A motor torpedo boat is a fast torpedo boat, especially of the mid 20th century. The motor in the designation originally referred to their use of petrol engines, typically marinised aircraft engines or their derivatives, which distinguished them from other naval craft of the era, including other torpedo boats, that used steam turbines or reciprocating steam engines. Later, diesel-powered torpedo boats appeared, in turn or retroactively referred to as "motor torpedo boats" for their internal combustion engines, as distinct from steam powered reciprocating or turbine propulsion.

Though other navies built similar petrol-powered craft, the specific designation "motor torpedo boat", abbreviated to "MTB", is generally used for craft of the Royal Navy (RN) and Royal Canadian Navy boats.

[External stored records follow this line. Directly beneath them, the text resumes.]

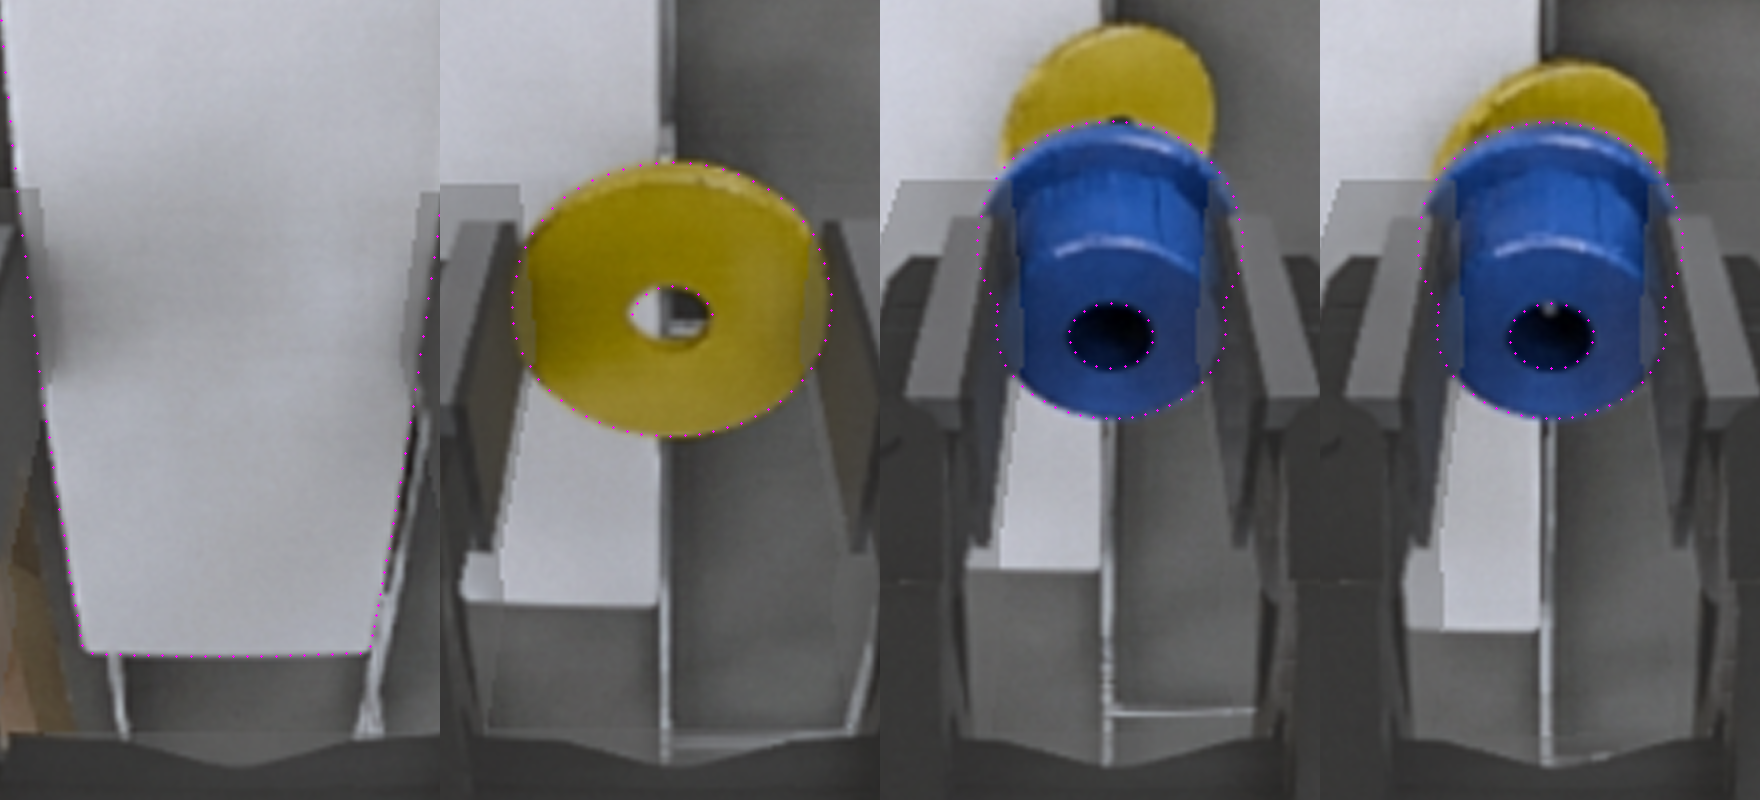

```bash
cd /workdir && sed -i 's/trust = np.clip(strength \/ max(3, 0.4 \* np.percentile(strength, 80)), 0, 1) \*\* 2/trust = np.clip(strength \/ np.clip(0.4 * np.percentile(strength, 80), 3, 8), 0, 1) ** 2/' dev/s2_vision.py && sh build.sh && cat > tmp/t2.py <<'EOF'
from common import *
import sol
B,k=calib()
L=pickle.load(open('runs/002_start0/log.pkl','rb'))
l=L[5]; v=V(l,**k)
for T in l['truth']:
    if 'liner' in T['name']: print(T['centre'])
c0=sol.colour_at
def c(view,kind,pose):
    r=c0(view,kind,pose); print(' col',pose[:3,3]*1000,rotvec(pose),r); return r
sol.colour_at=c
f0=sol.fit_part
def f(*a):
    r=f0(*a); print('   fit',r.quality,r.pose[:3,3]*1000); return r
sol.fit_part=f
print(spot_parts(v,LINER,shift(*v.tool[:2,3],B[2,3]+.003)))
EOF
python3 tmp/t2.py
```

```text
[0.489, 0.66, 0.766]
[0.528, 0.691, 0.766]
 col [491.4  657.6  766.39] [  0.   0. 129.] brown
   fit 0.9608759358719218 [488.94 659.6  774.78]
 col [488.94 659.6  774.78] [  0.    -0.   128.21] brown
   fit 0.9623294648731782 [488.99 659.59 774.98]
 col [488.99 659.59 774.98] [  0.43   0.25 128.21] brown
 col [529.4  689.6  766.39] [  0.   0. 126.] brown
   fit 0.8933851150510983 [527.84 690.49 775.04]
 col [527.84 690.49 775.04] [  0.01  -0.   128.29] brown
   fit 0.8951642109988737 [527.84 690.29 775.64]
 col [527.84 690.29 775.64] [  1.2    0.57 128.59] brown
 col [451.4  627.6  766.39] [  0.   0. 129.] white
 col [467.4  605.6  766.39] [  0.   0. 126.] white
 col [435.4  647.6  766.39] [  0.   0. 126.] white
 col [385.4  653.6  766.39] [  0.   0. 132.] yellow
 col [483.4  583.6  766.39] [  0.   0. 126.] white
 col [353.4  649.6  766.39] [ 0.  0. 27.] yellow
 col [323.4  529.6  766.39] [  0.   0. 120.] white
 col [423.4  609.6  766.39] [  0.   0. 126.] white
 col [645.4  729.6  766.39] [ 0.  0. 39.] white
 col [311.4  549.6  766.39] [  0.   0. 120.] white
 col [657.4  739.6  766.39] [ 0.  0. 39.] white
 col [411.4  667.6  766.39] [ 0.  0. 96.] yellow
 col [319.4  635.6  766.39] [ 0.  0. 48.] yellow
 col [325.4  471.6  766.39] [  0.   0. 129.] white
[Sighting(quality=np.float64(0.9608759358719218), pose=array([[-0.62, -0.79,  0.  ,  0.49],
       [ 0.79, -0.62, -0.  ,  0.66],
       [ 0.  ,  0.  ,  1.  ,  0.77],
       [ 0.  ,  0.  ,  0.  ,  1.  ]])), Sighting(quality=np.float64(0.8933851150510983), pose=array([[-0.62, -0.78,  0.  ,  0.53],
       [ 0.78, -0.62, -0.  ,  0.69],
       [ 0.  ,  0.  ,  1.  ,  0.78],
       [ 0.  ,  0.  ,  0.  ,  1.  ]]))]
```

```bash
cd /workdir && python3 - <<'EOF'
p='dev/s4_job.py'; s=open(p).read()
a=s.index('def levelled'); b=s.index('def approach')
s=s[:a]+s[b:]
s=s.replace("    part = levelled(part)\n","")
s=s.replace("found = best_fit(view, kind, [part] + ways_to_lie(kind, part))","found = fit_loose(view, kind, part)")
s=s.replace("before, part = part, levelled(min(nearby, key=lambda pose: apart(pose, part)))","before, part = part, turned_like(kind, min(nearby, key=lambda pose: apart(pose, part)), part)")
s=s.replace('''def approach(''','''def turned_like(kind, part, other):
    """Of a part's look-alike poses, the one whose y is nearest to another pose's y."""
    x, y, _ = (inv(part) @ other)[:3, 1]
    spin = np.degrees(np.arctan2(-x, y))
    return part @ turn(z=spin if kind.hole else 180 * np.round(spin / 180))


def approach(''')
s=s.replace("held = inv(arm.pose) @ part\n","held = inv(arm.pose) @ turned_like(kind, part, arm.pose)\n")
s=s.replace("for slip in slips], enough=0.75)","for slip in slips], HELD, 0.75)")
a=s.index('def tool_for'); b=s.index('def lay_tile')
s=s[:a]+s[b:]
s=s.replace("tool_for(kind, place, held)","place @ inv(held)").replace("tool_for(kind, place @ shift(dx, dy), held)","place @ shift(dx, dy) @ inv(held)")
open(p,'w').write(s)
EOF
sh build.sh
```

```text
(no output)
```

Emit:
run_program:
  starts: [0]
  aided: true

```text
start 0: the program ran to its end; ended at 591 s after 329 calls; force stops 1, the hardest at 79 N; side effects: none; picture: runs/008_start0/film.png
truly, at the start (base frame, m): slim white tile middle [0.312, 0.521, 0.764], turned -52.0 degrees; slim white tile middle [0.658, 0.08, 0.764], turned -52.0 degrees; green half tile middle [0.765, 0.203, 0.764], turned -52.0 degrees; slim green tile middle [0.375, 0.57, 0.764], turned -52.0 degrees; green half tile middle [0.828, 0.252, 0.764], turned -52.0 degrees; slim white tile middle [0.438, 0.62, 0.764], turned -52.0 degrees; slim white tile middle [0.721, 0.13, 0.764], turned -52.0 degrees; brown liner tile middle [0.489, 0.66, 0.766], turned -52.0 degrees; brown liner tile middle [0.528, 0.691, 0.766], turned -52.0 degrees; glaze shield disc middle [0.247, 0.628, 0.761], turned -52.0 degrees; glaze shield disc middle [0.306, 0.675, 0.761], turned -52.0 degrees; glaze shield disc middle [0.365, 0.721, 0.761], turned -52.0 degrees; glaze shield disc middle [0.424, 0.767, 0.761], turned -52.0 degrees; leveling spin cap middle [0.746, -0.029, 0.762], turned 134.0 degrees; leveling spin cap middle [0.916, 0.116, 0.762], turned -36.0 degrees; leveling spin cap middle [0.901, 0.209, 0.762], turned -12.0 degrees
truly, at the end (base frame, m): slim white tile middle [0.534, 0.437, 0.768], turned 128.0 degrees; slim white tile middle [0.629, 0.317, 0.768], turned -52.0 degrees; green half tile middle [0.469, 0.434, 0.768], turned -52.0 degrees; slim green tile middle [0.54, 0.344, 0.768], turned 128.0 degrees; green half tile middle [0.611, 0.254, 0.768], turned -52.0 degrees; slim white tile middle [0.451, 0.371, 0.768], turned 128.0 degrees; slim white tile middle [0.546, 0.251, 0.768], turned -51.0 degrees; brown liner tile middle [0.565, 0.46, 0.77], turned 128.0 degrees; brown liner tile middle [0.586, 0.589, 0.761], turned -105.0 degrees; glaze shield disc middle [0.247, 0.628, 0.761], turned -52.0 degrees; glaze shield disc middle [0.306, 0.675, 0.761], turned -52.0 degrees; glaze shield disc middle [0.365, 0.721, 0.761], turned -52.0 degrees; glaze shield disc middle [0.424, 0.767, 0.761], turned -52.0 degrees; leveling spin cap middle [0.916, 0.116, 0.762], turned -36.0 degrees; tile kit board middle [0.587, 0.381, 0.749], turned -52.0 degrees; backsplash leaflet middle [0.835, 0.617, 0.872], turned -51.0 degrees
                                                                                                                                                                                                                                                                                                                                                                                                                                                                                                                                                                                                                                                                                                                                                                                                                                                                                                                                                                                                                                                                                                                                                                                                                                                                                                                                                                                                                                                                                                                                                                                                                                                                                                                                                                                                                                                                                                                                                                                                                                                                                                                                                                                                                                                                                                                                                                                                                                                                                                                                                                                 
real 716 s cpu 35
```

During the Second World War, the US Navy built several classes of marine V-12-powered PT boat, whose hull classification symbol "PT" stood for "patrol, torpedo", but which were grouped into motor torpedo boat squadrons. German diesel-powered torpedo boats of the Second World War were called S-boote (Schnellboote, "fast boats") by the Kriegsmarine and "E-boats" by the Allies. These large craft (well over 100 ft overall) were not known as motor torpedo boats at the time, but later have been grouped with them by some. Italian MTBs of this period were known as Motoscafo Armato Silurante ("MAS", torpedo-armed motorboats). French MTBs were known as vedettes lance torpilles ("torpedo-launching fast boats").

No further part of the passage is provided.